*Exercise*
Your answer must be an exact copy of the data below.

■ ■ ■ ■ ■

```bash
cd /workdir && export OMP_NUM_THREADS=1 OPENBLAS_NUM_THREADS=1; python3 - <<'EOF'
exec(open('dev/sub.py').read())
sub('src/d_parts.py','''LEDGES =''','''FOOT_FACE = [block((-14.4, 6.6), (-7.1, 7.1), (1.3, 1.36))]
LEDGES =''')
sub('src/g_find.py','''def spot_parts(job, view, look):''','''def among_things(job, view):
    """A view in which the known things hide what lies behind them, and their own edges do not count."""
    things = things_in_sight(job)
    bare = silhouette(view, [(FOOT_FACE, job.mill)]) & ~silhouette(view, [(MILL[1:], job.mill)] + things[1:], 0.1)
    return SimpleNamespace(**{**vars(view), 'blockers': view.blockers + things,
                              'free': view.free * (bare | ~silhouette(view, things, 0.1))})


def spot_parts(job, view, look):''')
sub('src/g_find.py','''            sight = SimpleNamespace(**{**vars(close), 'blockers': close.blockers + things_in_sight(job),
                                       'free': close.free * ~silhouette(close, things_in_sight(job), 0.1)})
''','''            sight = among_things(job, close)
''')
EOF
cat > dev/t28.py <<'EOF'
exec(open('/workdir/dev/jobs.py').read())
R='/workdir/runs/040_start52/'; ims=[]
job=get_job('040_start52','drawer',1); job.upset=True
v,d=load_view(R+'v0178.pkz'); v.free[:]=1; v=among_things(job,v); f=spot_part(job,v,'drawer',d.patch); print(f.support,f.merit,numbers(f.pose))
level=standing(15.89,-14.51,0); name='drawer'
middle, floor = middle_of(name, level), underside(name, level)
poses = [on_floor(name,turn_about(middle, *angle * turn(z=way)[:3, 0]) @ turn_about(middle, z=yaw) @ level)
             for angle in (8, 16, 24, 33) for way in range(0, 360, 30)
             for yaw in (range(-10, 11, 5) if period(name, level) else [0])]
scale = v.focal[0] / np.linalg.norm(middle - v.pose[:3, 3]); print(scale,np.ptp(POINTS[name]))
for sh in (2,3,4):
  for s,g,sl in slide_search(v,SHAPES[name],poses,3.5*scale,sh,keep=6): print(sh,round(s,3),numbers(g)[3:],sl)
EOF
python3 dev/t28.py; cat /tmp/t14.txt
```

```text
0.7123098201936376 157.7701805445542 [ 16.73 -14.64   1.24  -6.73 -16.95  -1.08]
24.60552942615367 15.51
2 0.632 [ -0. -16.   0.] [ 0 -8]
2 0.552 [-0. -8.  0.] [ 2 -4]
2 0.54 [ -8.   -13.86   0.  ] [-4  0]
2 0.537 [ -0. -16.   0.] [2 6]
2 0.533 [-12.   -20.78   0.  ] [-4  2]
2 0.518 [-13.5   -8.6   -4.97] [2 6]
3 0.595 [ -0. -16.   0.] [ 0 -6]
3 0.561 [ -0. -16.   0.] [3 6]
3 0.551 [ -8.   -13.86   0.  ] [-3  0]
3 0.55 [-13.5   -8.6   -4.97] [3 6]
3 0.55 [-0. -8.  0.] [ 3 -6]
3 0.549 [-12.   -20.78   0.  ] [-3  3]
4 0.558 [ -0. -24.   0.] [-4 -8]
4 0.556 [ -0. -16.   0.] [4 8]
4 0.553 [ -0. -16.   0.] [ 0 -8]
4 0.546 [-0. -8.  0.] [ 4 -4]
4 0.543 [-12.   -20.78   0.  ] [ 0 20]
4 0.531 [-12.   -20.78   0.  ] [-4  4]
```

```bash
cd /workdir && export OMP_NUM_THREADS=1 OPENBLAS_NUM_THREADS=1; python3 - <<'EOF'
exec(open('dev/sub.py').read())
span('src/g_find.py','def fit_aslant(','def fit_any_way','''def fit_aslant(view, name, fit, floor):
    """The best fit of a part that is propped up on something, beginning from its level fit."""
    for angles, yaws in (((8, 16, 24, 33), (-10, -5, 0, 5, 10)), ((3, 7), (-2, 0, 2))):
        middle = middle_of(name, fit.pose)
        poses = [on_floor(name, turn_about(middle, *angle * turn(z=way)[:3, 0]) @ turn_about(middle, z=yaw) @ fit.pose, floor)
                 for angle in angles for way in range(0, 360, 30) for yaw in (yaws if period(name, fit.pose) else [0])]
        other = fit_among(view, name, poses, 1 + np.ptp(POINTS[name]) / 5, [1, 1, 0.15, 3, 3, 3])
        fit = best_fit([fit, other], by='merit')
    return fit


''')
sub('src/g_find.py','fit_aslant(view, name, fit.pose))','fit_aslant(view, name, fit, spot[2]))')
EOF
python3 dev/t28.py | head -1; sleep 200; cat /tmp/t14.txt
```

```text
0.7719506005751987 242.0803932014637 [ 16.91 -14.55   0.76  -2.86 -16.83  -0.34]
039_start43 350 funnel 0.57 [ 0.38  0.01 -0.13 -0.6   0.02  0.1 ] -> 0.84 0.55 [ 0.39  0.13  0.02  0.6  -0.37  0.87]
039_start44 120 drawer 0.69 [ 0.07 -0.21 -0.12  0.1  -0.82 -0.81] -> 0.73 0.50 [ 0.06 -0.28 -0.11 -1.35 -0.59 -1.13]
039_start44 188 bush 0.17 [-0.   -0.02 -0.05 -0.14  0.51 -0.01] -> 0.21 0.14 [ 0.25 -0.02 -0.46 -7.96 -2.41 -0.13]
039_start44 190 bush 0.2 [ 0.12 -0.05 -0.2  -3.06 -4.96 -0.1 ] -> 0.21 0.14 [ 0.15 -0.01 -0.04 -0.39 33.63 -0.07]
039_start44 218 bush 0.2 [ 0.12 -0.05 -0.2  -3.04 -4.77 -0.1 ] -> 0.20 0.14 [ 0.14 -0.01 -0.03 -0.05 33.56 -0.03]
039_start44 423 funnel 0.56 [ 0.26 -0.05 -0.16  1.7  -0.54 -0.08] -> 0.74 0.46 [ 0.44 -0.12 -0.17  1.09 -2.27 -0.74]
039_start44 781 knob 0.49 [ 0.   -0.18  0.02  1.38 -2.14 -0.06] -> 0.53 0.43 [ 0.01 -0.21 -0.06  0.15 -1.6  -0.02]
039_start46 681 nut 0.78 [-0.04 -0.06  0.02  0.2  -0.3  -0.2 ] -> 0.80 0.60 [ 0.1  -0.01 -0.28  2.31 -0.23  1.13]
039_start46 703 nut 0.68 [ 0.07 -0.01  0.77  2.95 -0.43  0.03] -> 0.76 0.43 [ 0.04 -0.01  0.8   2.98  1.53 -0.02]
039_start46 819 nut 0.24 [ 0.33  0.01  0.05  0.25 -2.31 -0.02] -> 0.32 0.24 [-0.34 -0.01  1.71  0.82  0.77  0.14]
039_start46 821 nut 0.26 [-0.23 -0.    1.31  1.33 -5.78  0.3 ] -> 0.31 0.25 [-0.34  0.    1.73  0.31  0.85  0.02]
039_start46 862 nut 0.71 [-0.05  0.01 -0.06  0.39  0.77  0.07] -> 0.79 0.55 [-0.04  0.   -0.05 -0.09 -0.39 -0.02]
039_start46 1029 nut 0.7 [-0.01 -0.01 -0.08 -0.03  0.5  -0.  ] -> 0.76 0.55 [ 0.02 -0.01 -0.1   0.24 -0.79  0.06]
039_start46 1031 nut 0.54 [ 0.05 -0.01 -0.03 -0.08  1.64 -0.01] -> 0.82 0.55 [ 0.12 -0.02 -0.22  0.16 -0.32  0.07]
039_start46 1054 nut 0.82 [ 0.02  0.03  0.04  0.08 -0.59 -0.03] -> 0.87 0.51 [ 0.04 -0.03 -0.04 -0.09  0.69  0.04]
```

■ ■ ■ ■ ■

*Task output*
```bash
cd /workdir && export OMP_NUM_THREADS=1 OPENBLAS_NUM_THREADS=1; python3 - <<'EOF'
exec(open('dev/sub.py').read())
sub('src/d_parts.py','''LEDGES =''','''FOOT_FACE = [block((-14.4, 6.6), (-7.1, 7.1), (1.3, 1.36))]
LEDGES =''')
sub('src/g_find.py','''def spot_parts(job, view, look):''','''def among_things(job, view):
    """A view in which the known things hide what lies behind them, and their own edges do not count."""
    things = things_in_sight(job)
    bare = silhouette(view, [(FOOT_FACE, job.mill)]) & ~silhouette(view, [(MILL[1:], job.mill)] + things[1:], 0.1)
    return SimpleNamespace(**{**vars(view), 'blockers': view.blockers + things,
                              'free': view.free * (bare | ~silhouette(view, things, 0.1))})


def spot_parts(job, view, look):''')
sub('src/g_find.py','''            sight = SimpleNamespace(**{**vars(close), 'blockers': close.blockers + things_in_sight(job),
                                       'free': close.free * ~silhouette(close, things_in_sight(job), 0.1)})
''','''            sight = among_things(job, close)
''')
EOF
cat > dev/t28.py <<'EOF'
exec(open('/workdir/dev/jobs.py').read())
R='/workdir/runs/040_start52/'; ims=[]
job=get_job('040_start52','drawer',1); job.upset=True
v,d=load_view(R+'v0178.pkz'); v.free[:]=1; v=among_things(job,v); f=spot_part(job,v,'drawer',d.patch); print(f.support,f.merit,numbers(f.pose))
level=standing(15.89,-14.51,0); name='drawer'
middle, floor = middle_of(name, level), underside(name, level)
poses = [on_floor(name,turn_about(middle, *angle * turn(z=way)[:3, 0]) @ turn_about(middle, z=yaw) @ level)
             for angle in (8, 16, 24, 33) for way in range(0, 360, 30)
             for yaw in (range(-10, 11, 5) if period(name, level) else [0])]
scale = v.focal[0] / np.linalg.norm(middle - v.pose[:3, 3]); print(scale,np.ptp(POINTS[name]))
for sh in (2,3,4):
  for s,g,sl in slide_search(v,SHAPES[name],poses,3.5*scale,sh,keep=6): print(sh,round(s,3),numbers(g)[3:],sl)
EOF
python3 dev/t28.py; cat /tmp/t14.txt
```

```text
0.7123098201936376 157.7701805445542 [ 16.73 -14.64   1.24  -6.73 -16.95  -1.08]
24.60552942615367 15.51
2 0.632 [ -0. -16.   0.] [ 0 -8]
2 0.552 [-0. -8.  0.] [ 2 -4]
2 0.54 [ -8.   -13.86   0.  ] [-4  0]
2 0.537 [ -0. -16.   0.] [2 6]
2 0.533 [-12.   -20.78   0.  ] [-4  2]
2 0.518 [-13.5   -8.6   -4.97] [2 6]
3 0.595 [ -0. -16.   0.] [ 0 -6]
3 0.561 [ -0. -16.   0.] [3 6]
3 0.551 [ -8.   -13.86   0.  ] [-3  0]
3 0.55 [-13.5   -8.6   -4.97] [3 6]
3 0.55 [-0. -8.  0.] [ 3 -6]
3 0.549 [-12.   -20.78   0.  ] [-3  3]
4 0.558 [ -0. -24.   0.] [-4 -8]
4 0.556 [ -0. -16.   0.] [4 8]
4 0.553 [ -0. -16.   0.] [ 0 -8]
4 0.546 [-0. -8.  0.] [ 4 -4]
4 0.543 [-12.   -20.78   0.  ] [ 0 20]
4 0.531 [-12.   -20.78   0.  ] [-4  4]
```

```bash
cd /workdir && export OMP_NUM_THREADS=1 OPENBLAS_NUM_THREADS=1; python3 - <<'EOF'
exec(open('dev/sub.py').read())
span('src/g_find.py','def fit_aslant(','def fit_any_way','''def fit_aslant(view, name, fit, floor):
    """The best fit of a part that is propped up on something, beginning from its level fit."""
    for angles, yaws in (((8, 16, 24, 33), (-10, -5, 0, 5, 10)), ((3, 7), (-2, 0, 2))):
        middle = middle_of(name, fit.pose)
        poses = [on_floor(name, turn_about(middle, *angle * turn(z=way)[:3, 0]) @ turn_about(middle, z=yaw) @ fit.pose, floor)
                 for angle in angles for way in range(0, 360, 30) for yaw in (yaws if period(name, fit.pose) else [0])]
        other = fit_among(view, name, poses, 1 + np.ptp(POINTS[name]) / 5, [1, 1, 0.15, 3, 3, 3])
        fit = best_fit([fit, other], by='merit')
    return fit


''')
sub('src/g_find.py','fit_aslant(view, name, fit.pose))','fit_aslant(view, name, fit, spot[2]))')
EOF
python3 dev/t28.py | head -1; sleep 200; cat /tmp/t14.txt
```

```text
0.7719506005751987 242.0803932014637 [ 16.91 -14.55   0.76  -2.86 -16.83  -0.34]
039_start43 350 funnel 0.57 [ 0.38  0.01 -0.13 -0.6   0.02  0.1 ] -> 0.84 0.55 [ 0.39  0.13  0.02  0.6  -0.37  0.87]
039_start44 120 drawer 0.69 [ 0.07 -0.21 -0.12  0.1  -0.82 -0.81] -> 0.73 0.50 [ 0.06 -0.28 -0.11 -1.35 -0.59 -1.13]
039_start44 188 bush 0.17 [-0.   -0.02 -0.05 -0.14  0.51 -0.01] -> 0.21 0.14 [ 0.25 -0.02 -0.46 -7.96 -2.41 -0.13]
039_start44 190 bush 0.2 [ 0.12 -0.05 -0.2  -3.06 -4.96 -0.1 ] -> 0.21 0.14 [ 0.15 -0.01 -0.04 -0.39 33.63 -0.07]
039_start44 218 bush 0.2 [ 0.12 -0.05 -0.2  -3.04 -4.77 -0.1 ] -> 0.20 0.14 [ 0.14 -0.01 -0.03 -0.05 33.56 -0.03]
039_start44 423 funnel 0.56 [ 0.26 -0.05 -0.16  1.7  -0.54 -0.08] -> 0.74 0.46 [ 0.44 -0.12 -0.17  1.09 -2.27 -0.74]
039_start44 781 knob 0.49 [ 0.   -0.18  0.02  1.38 -2.14 -0.06] -> 0.53 0.43 [ 0.01 -0.21 -0.06  0.15 -1.6  -0.02]
039_start46 681 nut 0.78 [-0.04 -0.06  0.02  0.2  -0.3  -0.2 ] -> 0.80 0.60 [ 0.1  -0.01 -0.28  2.31 -0.23  1.13]
039_start46 703 nut 0.68 [ 0.07 -0.01  0.77  2.95 -0.43  0.03] -> 0.76 0.43 [ 0.04 -0.01  0.8   2.98  1.53 -0.02]
039_start46 819 nut 0.24 [ 0.33  0.01  0.05  0.25 -2.31 -0.02] -> 0.32 0.24 [-0.34 -0.01  1.71  0.82  0.77  0.14]
039_start46 821 nut 0.26 [-0.23 -0.    1.31  1.33 -5.78  0.3 ] -> 0.31 0.25 [-0.34  0.    1.73  0.31  0.85  0.02]
039_start46 862 nut 0.71 [-0.05  0.01 -0.06  0.39  0.77  0.07] -> 0.79 0.55 [-0.04  0.   -0.05 -0.09 -0.39 -0.02]
039_start46 1029 nut 0.7 [-0.01 -0.01 -0.08 -0.03  0.5  -0.  ] -> 0.76 0.55 [ 0.02 -0.01 -0.1   0.24 -0.79  0.06]
039_start46 1031 nut 0.54 [ 0.05 -0.01 -0.03 -0.08  1.64 -0.01] -> 0.82 0.55 [ 0.12 -0.02 -0.22  0.16 -0.32  0.07]
039_start46 1054 nut 0.82 [ 0.02  0.03  0.04  0.08 -0.59 -0.03] -> 0.87 0.51 [ 0.04 -0.03 -0.04 -0.09  0.69  0.04]
```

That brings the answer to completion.